In terms of money raised, the waste management company, GFL Environmental Inc. (TSX:GFL), was by far the biggest raiser with US$ 1,425 million. Other IPOs that made noise were the electronic payment processing firm, Nuvei Corporation (TSX:NVEI), raising US$ 805 million; the biotech firm, AbCellera Biologics Inc., raising US$ 555 million; and the precision oncology firm, Repare Therapeutics Inc. (raising US$ 253 million). In aggregate, 2020 was the best year in terms of money raised since 2014.
How have IPOs fared in terms of return on investment?
GFL Environmental Inc. (TSX:GFL) traded below C$ 25.00 on TSX until May ’20. However, the scrip traded at C$ 42.37 when market closed on April 14, 2021. That’s almost 75 percent return on investment in less than a year.
Nuvei Corporation (TSX:NVEI) traded below C$ 50.00 on TSX until Sept ’20. However, the scrip traded at C$ 85.64 when market closed on April 14, 2021. Now that’s almost 70 percent return on investment in 7 months.
When you compare these figures with other traditional saving and investment instruments, the difference is indeed striking and substantial.
What does 2021 hold for IPOs?
Let’s talk numbers here again.
In March 2021, the fintech firm, Payfare (TSX:PAY) IPO listed on TSX, and it has since given good return on investment.
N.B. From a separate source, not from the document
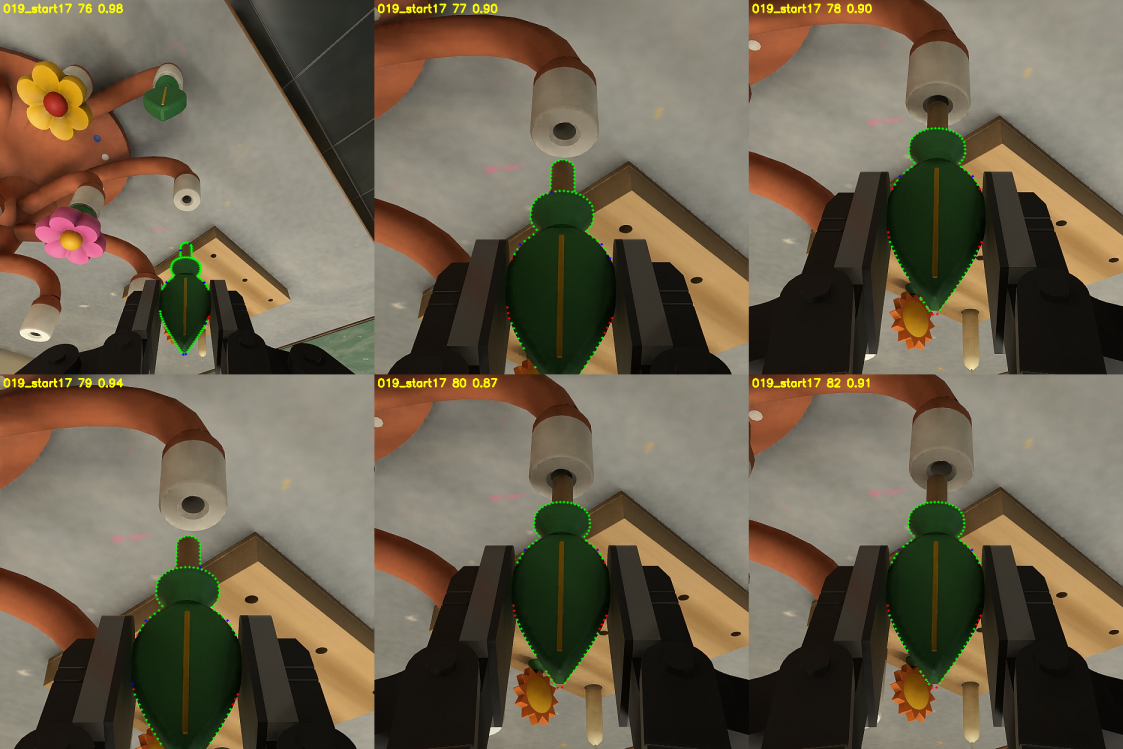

More than 30 companies are likely to bring out IPO in 2021.
Will IPOs make you wealthier?
Chances are quite high. The bad element in this entire IPO story is that some listings do fail to increase investors’ wealth. For example, Hydrogen fuel cells tech firm, Loop Energy Inc. (TSX:LPEN), fell more than 12 percent since its listing on TSX in Feb ’21. The lack of interest in this scrip can be attributed to lower-than-expected adoption of hydrogen fuel technology.
Much depends on future prospects of the sector in which the company operates. Pandemic has also added some new elements, for example, pharma and healthcare IPOs, if any, can be good bet in comparison to aviation and industrial stocks.
The above constitutes a preliminary view and any interest in stocks or IPOs should be evaluated further from an investment point of view.